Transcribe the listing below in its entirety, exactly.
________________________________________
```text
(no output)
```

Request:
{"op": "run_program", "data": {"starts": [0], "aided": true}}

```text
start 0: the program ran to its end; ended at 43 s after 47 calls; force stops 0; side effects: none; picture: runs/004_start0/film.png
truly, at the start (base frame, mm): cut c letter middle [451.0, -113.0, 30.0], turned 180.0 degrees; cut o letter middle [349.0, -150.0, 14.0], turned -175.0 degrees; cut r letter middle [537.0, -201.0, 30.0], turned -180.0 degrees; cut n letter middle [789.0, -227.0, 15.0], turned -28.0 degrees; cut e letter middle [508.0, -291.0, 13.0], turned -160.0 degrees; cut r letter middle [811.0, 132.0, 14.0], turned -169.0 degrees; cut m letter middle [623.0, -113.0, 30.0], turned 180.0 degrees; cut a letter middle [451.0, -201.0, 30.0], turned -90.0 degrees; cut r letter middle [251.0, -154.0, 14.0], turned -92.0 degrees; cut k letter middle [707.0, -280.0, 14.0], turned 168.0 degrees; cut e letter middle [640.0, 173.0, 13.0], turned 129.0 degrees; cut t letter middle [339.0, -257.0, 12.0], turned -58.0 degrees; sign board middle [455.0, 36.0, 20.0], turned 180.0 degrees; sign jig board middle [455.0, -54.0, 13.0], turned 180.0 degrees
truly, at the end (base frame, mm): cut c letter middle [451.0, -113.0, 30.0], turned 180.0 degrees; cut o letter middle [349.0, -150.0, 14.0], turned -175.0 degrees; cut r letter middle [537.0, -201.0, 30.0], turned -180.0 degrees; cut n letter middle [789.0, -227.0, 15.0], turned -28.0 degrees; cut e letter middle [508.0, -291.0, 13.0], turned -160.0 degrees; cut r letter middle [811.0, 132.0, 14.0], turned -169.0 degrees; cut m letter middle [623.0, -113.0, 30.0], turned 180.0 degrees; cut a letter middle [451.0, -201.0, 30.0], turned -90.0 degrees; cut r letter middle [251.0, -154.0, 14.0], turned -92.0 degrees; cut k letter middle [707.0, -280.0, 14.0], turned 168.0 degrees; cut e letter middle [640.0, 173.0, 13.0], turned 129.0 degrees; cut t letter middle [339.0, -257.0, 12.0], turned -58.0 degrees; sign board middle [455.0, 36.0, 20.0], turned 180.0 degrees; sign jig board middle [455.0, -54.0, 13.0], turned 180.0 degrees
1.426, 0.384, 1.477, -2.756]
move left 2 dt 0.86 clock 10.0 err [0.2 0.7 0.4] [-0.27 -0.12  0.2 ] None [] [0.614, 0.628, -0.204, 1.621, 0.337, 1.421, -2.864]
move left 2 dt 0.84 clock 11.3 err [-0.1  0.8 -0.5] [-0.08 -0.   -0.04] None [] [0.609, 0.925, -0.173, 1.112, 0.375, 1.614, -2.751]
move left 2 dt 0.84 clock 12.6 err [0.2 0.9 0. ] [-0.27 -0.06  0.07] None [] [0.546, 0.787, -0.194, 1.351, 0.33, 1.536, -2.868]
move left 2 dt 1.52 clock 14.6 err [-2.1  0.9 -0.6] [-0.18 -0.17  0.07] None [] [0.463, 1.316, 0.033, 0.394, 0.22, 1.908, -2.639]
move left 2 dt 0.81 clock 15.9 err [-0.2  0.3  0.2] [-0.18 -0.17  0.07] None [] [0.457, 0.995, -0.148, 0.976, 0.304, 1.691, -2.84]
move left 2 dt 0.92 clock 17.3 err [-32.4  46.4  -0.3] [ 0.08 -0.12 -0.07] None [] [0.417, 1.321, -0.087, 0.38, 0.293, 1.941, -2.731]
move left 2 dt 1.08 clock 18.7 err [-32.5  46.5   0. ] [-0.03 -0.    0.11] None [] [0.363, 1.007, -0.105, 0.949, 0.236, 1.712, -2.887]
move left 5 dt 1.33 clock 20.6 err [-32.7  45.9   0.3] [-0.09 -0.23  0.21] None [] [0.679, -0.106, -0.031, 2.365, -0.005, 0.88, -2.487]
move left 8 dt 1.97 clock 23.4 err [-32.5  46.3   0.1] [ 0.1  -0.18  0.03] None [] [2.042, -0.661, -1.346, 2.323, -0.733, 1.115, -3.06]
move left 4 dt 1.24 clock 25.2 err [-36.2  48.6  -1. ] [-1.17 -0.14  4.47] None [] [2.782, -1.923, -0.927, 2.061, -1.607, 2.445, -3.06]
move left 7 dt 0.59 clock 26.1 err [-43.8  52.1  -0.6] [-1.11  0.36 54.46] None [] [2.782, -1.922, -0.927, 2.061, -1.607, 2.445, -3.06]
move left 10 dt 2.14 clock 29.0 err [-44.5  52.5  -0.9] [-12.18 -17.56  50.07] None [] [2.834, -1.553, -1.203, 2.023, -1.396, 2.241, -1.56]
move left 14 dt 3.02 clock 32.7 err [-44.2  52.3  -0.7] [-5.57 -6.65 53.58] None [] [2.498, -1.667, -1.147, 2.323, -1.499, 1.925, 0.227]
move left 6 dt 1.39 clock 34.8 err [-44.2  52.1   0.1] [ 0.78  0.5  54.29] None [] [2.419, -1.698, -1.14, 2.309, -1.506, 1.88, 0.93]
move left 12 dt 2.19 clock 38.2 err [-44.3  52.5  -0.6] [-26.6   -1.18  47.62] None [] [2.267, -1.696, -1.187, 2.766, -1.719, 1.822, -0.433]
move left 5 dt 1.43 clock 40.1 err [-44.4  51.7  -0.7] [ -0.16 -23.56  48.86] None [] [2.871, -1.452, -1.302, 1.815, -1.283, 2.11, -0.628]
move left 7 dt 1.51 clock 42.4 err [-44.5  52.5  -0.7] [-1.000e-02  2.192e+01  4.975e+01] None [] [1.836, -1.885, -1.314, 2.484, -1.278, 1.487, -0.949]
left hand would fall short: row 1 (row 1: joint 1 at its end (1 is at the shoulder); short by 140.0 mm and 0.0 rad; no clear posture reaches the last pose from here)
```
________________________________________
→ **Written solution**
```text
(no output)
```

Request:
{"op": "run_program", "data": {"starts": [0], "aided": true}}

```text
start 0: the program ran to its end; ended at 43 s after 47 calls; force stops 0; side effects: none; picture: runs/004_start0/film.png
truly, at the start (base frame, mm): cut c letter middle [451.0, -113.0, 30.0], turned 180.0 degrees; cut o letter middle [349.0, -150.0, 14.0], turned -175.0 degrees; cut r letter middle [537.0, -201.0, 30.0], turned -180.0 degrees; cut n letter middle [789.0, -227.0, 15.0], turned -28.0 degrees; cut e letter middle [508.0, -291.0, 13.0], turned -160.0 degrees; cut r letter middle [811.0, 132.0, 14.0], turned -169.0 degrees; cut m letter middle [623.0, -113.0, 30.0], turned 180.0 degrees; cut a letter middle [451.0, -201.0, 30.0], turned -90.0 degrees; cut r letter middle [251.0, -154.0, 14.0], turned -92.0 degrees; cut k letter middle [707.0, -280.0, 14.0], turned 168.0 degrees; cut e letter middle [640.0, 173.0, 13.0], turned 129.0 degrees; cut t letter middle [339.0, -257.0, 12.0], turned -58.0 degrees; sign board middle [455.0, 36.0, 20.0], turned 180.0 degrees; sign jig board middle [455.0, -54.0, 13.0], turned 180.0 degrees
truly, at the end (base frame, mm): cut c letter middle [451.0, -113.0, 30.0], turned 180.0 degrees; cut o letter middle [349.0, -150.0, 14.0], turned -175.0 degrees; cut r letter middle [537.0, -201.0, 30.0], turned -180.0 degrees; cut n letter middle [789.0, -227.0, 15.0], turned -28.0 degrees; cut e letter middle [508.0, -291.0, 13.0], turned -160.0 degrees; cut r letter middle [811.0, 132.0, 14.0], turned -169.0 degrees; cut m letter middle [623.0, -113.0, 30.0], turned 180.0 degrees; cut a letter middle [451.0, -201.0, 30.0], turned -90.0 degrees; cut r letter middle [251.0, -154.0, 14.0], turned -92.0 degrees; cut k letter middle [707.0, -280.0, 14.0], turned 168.0 degrees; cut e letter middle [640.0, 173.0, 13.0], turned 129.0 degrees; cut t letter middle [339.0, -257.0, 12.0], turned -58.0 degrees; sign board middle [455.0, 36.0, 20.0], turned 180.0 degrees; sign jig board middle [455.0, -54.0, 13.0], turned 180.0 degrees
1.426, 0.384, 1.477, -2.756]
move left 2 dt 0.86 clock 10.0 err [0.2 0.7 0.4] [-0.27 -0.12  0.2 ] None [] [0.614, 0.628, -0.204, 1.621, 0.337, 1.421, -2.864]
move left 2 dt 0.84 clock 11.3 err [-0.1  0.8 -0.5] [-0.08 -0.   -0.04] None [] [0.609, 0.925, -0.173, 1.112, 0.375, 1.614, -2.751]
move left 2 dt 0.84 clock 12.6 err [0.2 0.9 0. ] [-0.27 -0.06  0.07] None [] [0.546, 0.787, -0.194, 1.351, 0.33, 1.536, -2.868]
move left 2 dt 1.52 clock 14.6 err [-2.1  0.9 -0.6] [-0.18 -0.17  0.07] None [] [0.463, 1.316, 0.033, 0.394, 0.22, 1.908, -2.639]
move left 2 dt 0.81 clock 15.9 err [-0.2  0.3  0.2] [-0.18 -0.17  0.07] None [] [0.457, 0.995, -0.148, 0.976, 0.304, 1.691, -2.84]
move left 2 dt 0.92 clock 17.3 err [-32.4  46.4  -0.3] [ 0.08 -0.12 -0.07] None [] [0.417, 1.321, -0.087, 0.38, 0.293, 1.941, -2.731]
move left 2 dt 1.08 clock 18.7 err [-32.5  46.5   0. ] [-0.03 -0.    0.11] None [] [0.363, 1.007, -0.105, 0.949, 0.236, 1.712, -2.887]
move left 5 dt 1.33 clock 20.6 err [-32.7  45.9   0.3] [-0.09 -0.23  0.21] None [] [0.679, -0.106, -0.031, 2.365, -0.005, 0.88, -2.487]
move left 8 dt 1.97 clock 23.4 err [-32.5  46.3   0.1] [ 0.1  -0.18  0.03] None [] [2.042, -0.661, -1.346, 2.323, -0.733, 1.115, -3.06]
move left 4 dt 1.24 clock 25.2 err [-36.2  48.6  -1. ] [-1.17 -0.14  4.47] None [] [2.782, -1.923, -0.927, 2.061, -1.607, 2.445, -3.06]
move left 7 dt 0.59 clock 26.1 err [-43.8  52.1  -0.6] [-1.11  0.36 54.46] None [] [2.782, -1.922, -0.927, 2.061, -1.607, 2.445, -3.06]
move left 10 dt 2.14 clock 29.0 err [-44.5  52.5  -0.9] [-12.18 -17.56  50.07] None [] [2.834, -1.553, -1.203, 2.023, -1.396, 2.241, -1.56]
move left 14 dt 3.02 clock 32.7 err [-44.2  52.3  -0.7] [-5.57 -6.65 53.58] None [] [2.498, -1.667, -1.147, 2.323, -1.499, 1.925, 0.227]
move left 6 dt 1.39 clock 34.8 err [-44.2  52.1   0.1] [ 0.78  0.5  54.29] None [] [2.419, -1.698, -1.14, 2.309, -1.506, 1.88, 0.93]
move left 12 dt 2.19 clock 38.2 err [-44.3  52.5  -0.6] [-26.6   -1.18  47.62] None [] [2.267, -1.696, -1.187, 2.766, -1.719, 1.822, -0.433]
move left 5 dt 1.43 clock 40.1 err [-44.4  51.7  -0.7] [ -0.16 -23.56  48.86] None [] [2.871, -1.452, -1.302, 1.815, -1.283, 2.11, -0.628]
move left 7 dt 1.51 clock 42.4 err [-44.5  52.5  -0.7] [-1.000e-02  2.192e+01  4.975e+01] None [] [1.836, -1.885, -1.314, 2.484, -1.278, 1.487, -0.949]
left hand would fall short: row 1 (row 1: joint 1 at its end (1 is at the shoulder); short by 140.0 mm and 0.0 rad; no clear posture reaches the last pose from here)
```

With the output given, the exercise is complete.